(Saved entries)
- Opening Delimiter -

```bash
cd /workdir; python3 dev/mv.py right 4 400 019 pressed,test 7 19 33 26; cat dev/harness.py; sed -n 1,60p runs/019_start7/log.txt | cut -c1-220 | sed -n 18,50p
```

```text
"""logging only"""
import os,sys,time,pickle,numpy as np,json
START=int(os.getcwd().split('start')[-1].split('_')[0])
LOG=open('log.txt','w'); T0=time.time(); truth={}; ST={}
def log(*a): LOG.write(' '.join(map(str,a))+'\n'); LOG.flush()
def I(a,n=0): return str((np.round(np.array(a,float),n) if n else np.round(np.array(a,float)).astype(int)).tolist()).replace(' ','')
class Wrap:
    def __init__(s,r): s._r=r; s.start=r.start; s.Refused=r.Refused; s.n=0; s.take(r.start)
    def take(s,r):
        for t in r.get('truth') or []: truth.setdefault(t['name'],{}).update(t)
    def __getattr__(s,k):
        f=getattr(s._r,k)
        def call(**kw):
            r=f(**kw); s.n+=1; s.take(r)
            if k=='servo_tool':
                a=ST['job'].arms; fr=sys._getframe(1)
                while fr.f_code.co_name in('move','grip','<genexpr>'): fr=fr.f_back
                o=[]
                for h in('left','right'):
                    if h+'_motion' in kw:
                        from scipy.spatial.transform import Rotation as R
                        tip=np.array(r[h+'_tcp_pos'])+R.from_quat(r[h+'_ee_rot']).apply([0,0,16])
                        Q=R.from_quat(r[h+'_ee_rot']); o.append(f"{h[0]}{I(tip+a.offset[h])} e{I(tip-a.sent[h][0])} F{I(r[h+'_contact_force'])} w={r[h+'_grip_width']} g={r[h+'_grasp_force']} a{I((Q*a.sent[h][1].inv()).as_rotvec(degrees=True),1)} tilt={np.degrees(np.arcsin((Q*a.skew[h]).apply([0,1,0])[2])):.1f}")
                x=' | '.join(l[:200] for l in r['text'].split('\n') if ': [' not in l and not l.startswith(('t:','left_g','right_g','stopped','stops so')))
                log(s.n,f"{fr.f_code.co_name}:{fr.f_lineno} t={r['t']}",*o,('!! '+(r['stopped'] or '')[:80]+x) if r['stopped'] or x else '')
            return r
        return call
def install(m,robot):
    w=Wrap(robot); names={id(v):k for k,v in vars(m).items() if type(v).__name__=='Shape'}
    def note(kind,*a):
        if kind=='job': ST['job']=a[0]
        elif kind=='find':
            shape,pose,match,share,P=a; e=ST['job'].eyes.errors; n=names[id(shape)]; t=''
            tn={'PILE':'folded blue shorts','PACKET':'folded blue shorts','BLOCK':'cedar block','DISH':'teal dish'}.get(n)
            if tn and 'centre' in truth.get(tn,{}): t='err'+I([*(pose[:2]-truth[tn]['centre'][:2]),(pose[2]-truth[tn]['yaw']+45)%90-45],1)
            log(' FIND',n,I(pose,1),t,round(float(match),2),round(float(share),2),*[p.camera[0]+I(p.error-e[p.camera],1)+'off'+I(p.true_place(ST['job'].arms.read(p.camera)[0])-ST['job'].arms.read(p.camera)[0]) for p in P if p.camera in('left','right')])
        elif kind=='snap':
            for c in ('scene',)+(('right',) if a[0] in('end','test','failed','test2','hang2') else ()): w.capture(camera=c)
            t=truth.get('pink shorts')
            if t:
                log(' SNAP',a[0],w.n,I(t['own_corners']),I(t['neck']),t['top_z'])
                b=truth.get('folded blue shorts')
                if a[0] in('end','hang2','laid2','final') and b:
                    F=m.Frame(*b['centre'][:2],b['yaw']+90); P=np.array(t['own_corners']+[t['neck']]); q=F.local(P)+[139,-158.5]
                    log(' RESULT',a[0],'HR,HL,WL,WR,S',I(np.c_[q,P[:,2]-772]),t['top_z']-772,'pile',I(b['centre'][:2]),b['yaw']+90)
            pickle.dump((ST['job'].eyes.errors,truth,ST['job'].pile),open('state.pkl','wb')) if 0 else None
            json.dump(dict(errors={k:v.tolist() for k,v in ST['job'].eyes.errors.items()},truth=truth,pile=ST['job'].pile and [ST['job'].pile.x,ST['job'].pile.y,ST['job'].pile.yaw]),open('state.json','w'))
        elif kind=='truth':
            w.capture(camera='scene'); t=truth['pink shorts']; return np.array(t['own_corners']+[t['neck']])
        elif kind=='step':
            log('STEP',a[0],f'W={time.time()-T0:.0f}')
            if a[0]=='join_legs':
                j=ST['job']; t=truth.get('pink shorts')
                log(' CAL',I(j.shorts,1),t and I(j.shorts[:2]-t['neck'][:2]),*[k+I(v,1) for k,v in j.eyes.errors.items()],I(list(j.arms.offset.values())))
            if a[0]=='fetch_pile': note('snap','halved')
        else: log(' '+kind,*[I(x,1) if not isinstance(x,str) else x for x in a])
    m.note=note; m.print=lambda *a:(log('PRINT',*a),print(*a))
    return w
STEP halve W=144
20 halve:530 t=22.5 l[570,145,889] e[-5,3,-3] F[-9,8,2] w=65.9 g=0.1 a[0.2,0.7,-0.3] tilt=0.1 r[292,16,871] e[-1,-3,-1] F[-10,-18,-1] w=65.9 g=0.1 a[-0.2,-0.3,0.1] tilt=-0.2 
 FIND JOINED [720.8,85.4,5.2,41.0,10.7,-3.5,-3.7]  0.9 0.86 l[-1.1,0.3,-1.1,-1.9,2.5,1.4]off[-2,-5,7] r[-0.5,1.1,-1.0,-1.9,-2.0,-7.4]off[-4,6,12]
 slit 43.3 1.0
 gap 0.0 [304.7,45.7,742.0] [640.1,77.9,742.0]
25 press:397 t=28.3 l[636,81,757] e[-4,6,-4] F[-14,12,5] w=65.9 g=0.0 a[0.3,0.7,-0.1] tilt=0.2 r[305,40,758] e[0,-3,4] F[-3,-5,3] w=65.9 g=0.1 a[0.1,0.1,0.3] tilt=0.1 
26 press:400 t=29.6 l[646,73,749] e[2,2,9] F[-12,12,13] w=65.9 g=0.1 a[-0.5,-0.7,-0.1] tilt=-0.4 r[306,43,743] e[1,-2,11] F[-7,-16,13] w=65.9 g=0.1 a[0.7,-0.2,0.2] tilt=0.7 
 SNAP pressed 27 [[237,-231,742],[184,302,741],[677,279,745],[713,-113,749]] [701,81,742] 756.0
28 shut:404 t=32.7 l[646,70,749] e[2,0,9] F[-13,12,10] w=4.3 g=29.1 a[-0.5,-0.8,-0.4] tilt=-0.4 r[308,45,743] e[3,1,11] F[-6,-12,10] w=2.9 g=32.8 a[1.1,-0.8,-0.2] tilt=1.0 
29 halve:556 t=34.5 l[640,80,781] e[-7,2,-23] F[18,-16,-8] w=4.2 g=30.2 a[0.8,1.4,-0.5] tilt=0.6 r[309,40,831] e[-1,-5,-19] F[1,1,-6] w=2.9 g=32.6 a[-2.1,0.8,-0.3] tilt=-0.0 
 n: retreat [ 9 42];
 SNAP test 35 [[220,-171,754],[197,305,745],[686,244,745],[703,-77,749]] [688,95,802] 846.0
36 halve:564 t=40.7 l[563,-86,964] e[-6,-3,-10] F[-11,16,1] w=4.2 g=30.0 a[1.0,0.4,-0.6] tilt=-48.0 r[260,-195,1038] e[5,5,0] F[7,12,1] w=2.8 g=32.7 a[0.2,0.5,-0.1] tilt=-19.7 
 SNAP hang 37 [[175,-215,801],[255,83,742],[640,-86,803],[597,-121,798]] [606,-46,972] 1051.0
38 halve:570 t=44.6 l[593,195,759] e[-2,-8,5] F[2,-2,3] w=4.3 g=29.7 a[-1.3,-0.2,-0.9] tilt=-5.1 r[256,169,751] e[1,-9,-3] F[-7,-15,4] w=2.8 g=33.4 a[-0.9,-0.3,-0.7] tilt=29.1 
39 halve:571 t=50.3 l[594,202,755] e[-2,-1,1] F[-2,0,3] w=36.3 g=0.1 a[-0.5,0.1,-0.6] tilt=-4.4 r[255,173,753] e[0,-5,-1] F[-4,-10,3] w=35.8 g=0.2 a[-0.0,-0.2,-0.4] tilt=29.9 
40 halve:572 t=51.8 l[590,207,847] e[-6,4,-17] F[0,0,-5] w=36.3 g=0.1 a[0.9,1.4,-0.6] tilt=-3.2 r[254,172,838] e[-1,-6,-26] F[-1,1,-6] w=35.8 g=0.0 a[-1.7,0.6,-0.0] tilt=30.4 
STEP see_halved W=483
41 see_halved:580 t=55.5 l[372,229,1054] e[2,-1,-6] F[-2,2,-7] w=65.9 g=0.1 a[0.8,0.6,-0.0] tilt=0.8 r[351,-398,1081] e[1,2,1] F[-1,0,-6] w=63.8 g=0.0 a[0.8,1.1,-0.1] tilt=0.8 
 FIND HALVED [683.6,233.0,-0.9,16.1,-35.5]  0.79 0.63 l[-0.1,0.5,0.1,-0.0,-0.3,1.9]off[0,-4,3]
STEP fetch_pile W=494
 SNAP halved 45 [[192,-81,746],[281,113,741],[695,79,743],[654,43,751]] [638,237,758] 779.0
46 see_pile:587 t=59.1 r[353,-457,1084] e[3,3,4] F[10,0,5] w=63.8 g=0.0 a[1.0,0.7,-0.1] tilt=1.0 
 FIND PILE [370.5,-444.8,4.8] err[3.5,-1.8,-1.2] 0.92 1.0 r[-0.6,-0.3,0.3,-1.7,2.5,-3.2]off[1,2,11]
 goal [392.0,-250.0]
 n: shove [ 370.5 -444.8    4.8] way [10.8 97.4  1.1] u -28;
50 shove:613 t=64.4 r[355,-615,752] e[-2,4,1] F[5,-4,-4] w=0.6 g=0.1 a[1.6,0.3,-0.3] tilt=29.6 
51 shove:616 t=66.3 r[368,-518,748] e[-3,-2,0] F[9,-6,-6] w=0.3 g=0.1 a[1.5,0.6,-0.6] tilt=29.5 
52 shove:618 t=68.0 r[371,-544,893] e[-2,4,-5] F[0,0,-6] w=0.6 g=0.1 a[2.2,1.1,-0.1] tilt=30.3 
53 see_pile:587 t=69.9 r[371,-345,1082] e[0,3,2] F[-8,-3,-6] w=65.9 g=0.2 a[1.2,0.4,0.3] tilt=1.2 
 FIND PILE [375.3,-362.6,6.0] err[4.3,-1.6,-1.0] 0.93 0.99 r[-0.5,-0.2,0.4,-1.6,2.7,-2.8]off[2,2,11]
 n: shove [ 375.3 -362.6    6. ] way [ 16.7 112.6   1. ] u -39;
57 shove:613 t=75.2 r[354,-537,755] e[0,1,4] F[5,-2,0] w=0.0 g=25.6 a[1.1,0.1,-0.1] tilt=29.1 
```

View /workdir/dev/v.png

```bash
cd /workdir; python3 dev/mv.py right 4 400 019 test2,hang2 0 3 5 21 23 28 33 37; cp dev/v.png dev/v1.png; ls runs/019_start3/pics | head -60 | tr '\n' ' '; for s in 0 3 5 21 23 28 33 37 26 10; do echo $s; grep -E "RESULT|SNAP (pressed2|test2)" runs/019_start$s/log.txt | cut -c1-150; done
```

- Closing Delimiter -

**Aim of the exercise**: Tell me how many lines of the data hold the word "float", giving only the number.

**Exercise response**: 2